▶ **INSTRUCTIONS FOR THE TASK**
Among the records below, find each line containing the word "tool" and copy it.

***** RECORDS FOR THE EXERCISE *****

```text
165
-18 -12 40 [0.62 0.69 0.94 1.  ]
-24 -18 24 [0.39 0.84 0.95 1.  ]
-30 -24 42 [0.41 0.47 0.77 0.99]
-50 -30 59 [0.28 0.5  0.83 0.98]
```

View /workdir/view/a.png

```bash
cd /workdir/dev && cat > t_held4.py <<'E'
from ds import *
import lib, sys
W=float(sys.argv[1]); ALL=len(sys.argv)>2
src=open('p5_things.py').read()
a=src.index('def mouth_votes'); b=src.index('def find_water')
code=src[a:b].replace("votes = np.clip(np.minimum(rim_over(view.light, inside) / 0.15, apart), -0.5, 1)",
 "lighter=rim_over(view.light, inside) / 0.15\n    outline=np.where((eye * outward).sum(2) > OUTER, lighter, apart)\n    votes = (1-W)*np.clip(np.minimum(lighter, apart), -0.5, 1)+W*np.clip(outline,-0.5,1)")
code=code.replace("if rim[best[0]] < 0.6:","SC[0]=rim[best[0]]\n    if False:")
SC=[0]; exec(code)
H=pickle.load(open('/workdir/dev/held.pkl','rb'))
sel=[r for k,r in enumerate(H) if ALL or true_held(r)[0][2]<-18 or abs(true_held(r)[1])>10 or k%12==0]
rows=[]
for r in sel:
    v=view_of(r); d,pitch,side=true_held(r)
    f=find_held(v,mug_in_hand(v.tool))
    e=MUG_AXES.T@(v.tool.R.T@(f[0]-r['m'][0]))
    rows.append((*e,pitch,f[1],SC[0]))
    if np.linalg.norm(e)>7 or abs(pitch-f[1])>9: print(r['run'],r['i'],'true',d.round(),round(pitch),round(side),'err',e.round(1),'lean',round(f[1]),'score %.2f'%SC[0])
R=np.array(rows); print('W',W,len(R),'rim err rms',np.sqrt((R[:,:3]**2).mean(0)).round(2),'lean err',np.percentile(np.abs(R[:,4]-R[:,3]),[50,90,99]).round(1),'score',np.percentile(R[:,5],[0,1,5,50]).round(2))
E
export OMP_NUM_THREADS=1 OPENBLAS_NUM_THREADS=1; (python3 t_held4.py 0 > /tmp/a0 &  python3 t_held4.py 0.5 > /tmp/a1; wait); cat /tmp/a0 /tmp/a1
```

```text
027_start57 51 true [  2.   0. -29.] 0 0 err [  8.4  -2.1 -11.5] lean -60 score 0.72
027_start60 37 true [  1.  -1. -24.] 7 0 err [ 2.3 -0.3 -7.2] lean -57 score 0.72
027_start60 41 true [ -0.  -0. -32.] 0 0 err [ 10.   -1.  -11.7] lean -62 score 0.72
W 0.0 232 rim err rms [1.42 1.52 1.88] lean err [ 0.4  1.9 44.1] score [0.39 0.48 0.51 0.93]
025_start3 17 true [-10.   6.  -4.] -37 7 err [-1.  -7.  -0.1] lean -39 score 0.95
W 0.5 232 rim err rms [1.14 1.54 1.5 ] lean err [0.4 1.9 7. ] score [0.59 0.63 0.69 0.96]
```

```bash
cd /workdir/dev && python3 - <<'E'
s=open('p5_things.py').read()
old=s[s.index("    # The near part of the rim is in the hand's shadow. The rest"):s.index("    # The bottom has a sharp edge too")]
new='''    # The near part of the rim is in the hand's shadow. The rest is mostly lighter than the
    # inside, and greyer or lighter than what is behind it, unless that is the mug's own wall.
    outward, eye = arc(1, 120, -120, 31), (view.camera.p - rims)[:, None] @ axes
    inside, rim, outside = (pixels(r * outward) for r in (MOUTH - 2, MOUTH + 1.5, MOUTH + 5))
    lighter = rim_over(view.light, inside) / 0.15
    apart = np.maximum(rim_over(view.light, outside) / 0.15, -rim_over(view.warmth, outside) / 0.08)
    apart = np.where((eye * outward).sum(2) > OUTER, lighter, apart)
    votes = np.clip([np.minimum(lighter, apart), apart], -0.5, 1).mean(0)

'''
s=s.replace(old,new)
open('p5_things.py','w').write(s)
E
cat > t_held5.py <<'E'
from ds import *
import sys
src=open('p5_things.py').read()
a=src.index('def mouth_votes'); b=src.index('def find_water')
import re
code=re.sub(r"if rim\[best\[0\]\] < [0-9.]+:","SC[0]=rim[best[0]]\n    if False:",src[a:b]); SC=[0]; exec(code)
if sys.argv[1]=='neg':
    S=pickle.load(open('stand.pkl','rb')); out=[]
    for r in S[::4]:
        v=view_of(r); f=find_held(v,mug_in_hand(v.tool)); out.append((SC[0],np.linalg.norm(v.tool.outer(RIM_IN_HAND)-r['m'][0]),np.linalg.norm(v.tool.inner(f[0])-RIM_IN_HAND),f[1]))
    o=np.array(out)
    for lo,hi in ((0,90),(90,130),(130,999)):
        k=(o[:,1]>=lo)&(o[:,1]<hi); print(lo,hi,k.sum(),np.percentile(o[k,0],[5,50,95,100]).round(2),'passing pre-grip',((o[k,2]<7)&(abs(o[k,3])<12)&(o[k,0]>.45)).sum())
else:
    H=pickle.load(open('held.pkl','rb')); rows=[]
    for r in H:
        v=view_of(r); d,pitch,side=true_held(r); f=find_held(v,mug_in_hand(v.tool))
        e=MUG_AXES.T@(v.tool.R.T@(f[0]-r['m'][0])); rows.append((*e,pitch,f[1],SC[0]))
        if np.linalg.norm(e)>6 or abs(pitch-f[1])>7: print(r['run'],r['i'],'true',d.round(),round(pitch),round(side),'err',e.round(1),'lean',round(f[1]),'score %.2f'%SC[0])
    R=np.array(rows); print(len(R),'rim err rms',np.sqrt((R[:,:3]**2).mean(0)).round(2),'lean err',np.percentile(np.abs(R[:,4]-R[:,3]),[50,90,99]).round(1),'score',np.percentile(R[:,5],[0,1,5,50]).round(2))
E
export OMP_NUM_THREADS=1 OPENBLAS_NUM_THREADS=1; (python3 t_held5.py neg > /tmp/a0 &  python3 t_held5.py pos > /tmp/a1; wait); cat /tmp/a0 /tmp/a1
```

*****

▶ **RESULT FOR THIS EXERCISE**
    f=find_held(v,mug_in_hand(v.tool))
    e=MUG_AXES.T@(v.tool.R.T@(f[0]-r['m'][0]))
        v=view_of(r); f=find_held(v,mug_in_hand(v.tool)); out.append((SC[0],np.linalg.norm(v.tool.outer(RIM_IN_HAND)-r['m'][0]),np.linalg.norm(v.tool.inner(f[0])-RIM_IN_HAND),f[1]))
        v=view_of(r); d,pitch,side=true_held(r); f=find_held(v,mug_in_hand(v.tool))
        e=MUG_AXES.T@(v.tool.R.T@(f[0]-r['m'][0])); rows.append((*e,pitch,f[1],SC[0]))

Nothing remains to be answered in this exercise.